SPOILER ALERT: the kid finds the perfect emoji because just before the phone store employee deletes everything on his phone, the sentient emojis in the phone text him a new emoji that is like a gif of five very similar looking faces, AND HER RESPONSE IS TO REALIZE HE IS A REALLY DEEP GUY WHO IS GOOD AT EXPRESSING HIS FEELINGS. SERIOUSLY? LIKE, SERIOUSLY? I mean, sending the “perfect emoji” was a slightly better idea than sending Rihanna lyrics (which was the best the main human could come up with on his own) but both ideas really, really suck (at least the kid deleted the Rihanna email, which of course closed with a high five emoji…).

OTHER SPOILERS THAT AREN’T REALLY SPOILERS BUT PROVE THAT THE WRITERS ARE OLDER THAN ME AND HAVE NEVER USED A SMARTPHONE:

1. When the kid’s phone makes noise at inopportune times (because the emojis are moving through his apps, duh), he doesn’t shut off the volume. HE CALLS THE PHONE STORE TO MAKE AN APPOINTMENT TO HAVE THE DATA DELETED. I mean (a) you don’t need an appointment at “the phone store”; (b) you can click one thing to delete all data on your phone whenever you want; and (c) deleting the data isn’t even going to solve the kid’s problem according to the movie’s rules because the cause of the noise is the sentient emojis, who would just return to his phone when a replacement “Textopolis” was installed.

2. In the movie, it takes 24 hours for trash to be deleted from the phone – which is not a phone thing and not really even a computer thing. It also takes several dramatic minutes to do a factory reset, and if you change your mind right at the very end you just have to unplug the USB cable from the phone store’s computer and all your data will undelete itself automatically – which is not a thing at all and even my grandmothers know that.

3. The apps visited by the emojis are real (-ish) but they make no sense in execution. Jay correctly called The Emoji Movie a lame ripoff of Inside Out, and the apps are this film’s attempt to build a world inside something both familiar and mysterious (Inside Out used brains, The Emoji Movie uses phones). Inside Out succeeds and makes it look easy. The Emoji Movie fails at every turn because it has no coherent logic. At all. It is all just a bunch of 💩.

DO NOT SEE THIS MOVIE. It is truly terrible in all the worst ways – a real stinker. Avoid it at all costs.

Ghost in the Shell

GHOST IN THE SHELLFor a movie whose very title references souls and finding meaning within glossy shells, Ghost in the Shell is unbearably hollow.  The packaging is nice but there is nothing underneath. At all.  It will leave you with a number of questions but none of them will be existential.

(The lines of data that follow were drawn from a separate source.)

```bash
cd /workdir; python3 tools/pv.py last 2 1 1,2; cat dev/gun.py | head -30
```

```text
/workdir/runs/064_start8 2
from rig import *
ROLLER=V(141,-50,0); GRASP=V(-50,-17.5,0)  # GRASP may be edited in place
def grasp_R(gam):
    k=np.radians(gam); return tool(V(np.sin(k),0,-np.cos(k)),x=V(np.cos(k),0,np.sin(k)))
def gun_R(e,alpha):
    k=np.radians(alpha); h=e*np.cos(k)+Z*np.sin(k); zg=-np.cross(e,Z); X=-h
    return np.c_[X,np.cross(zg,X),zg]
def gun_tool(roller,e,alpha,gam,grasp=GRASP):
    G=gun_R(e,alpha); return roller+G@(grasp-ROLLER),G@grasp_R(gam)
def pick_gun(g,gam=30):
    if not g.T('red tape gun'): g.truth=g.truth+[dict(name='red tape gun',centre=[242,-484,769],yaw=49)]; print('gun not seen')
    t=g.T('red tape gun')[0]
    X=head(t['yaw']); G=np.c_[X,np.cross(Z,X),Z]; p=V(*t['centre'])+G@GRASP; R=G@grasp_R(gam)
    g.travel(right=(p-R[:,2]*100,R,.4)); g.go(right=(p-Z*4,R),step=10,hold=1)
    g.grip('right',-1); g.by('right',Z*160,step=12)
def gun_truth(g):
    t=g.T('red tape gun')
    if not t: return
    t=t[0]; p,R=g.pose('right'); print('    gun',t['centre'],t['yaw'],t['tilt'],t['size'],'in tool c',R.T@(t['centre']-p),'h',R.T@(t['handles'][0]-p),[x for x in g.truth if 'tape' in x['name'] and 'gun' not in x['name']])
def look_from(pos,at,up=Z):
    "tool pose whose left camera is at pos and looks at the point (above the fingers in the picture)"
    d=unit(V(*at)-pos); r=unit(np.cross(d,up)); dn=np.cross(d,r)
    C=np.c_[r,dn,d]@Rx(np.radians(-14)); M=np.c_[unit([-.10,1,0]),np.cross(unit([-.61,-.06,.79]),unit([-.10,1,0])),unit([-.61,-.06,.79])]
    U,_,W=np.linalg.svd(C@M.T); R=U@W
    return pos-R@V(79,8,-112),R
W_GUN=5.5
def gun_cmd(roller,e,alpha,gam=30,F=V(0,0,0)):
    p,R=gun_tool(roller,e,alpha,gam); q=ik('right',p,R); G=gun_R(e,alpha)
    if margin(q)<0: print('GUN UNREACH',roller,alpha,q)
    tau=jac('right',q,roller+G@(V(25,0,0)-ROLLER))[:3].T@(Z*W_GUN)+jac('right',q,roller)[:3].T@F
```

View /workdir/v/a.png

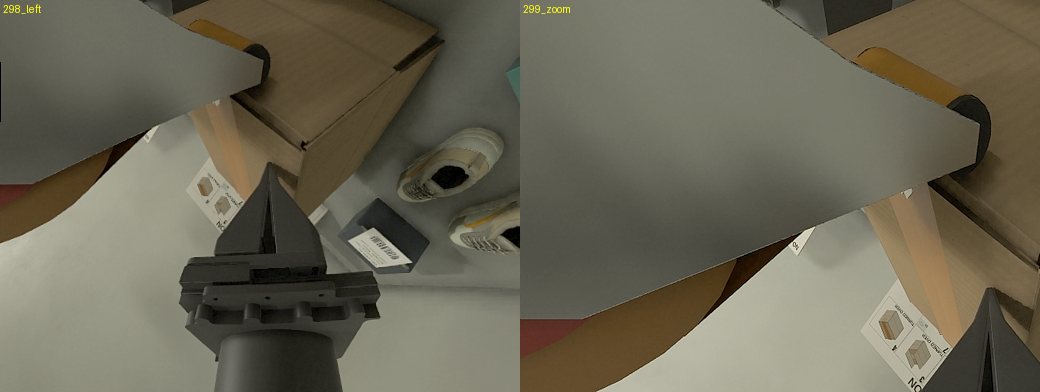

The first question is how uncomfortable should you be that in what I’m guessing is future Japan (judging from the robot geishas and the right-hand drive cars), basically everyone is white and speaks English. The answer, as always with Hollywood, is VERY.

The next question is how much are you allowed to take inspiration from classic sci-fi (and also shitty sci-fi) before you’re ripping people off. The answer is NOT THIS MUCH OBVIOUSLY YOU LAZY BASTARDS. Ghost in the Shell drops us into a grimy, dark, rainy future full of 3D billboards. To describe it as drawing from Blade Runner is too generous. There are elements of other fictional futures as well, like the Matrix, Johnny Mnemonic, and even Tron (lightcycles!). While this movie looks great at every turn, the total lack of originality left me cold.

Next question: does it count as good acting when Scarlett Johansson convincingly plays a Ghost_in_the_Shell_Scarlett_Johansson_2_aeac805303d6c795b51ea920f763a012.pngbeautiful but emotionless robot? As always, the answer is DEFINITELY YES AS LONG AS SHE RSVPS from the Hollywood Foreign Press and PROBABLY SINCE WE NOMINATED ENOUGH BLACK PEOPLE LAST YEAR WE HAVE A 5TH SLOT FOR A WHITE IN 2018 from the Academy.

Bonus question: does it count as nudity when a nipple-less female robot fights while basically naked? That’s a tough one but after much thought, the answer is SHOWING NIPPLES MAY AT LEAST HAVE DISTRACTED THE AUDIENCE SO THEY DIDN’T WONDER WHY THE ROBOT THAT CAN TURN INVISIBLE DOESN’T JUST STAY INVISIBLE ALL THE TIME DURING FIGHTS.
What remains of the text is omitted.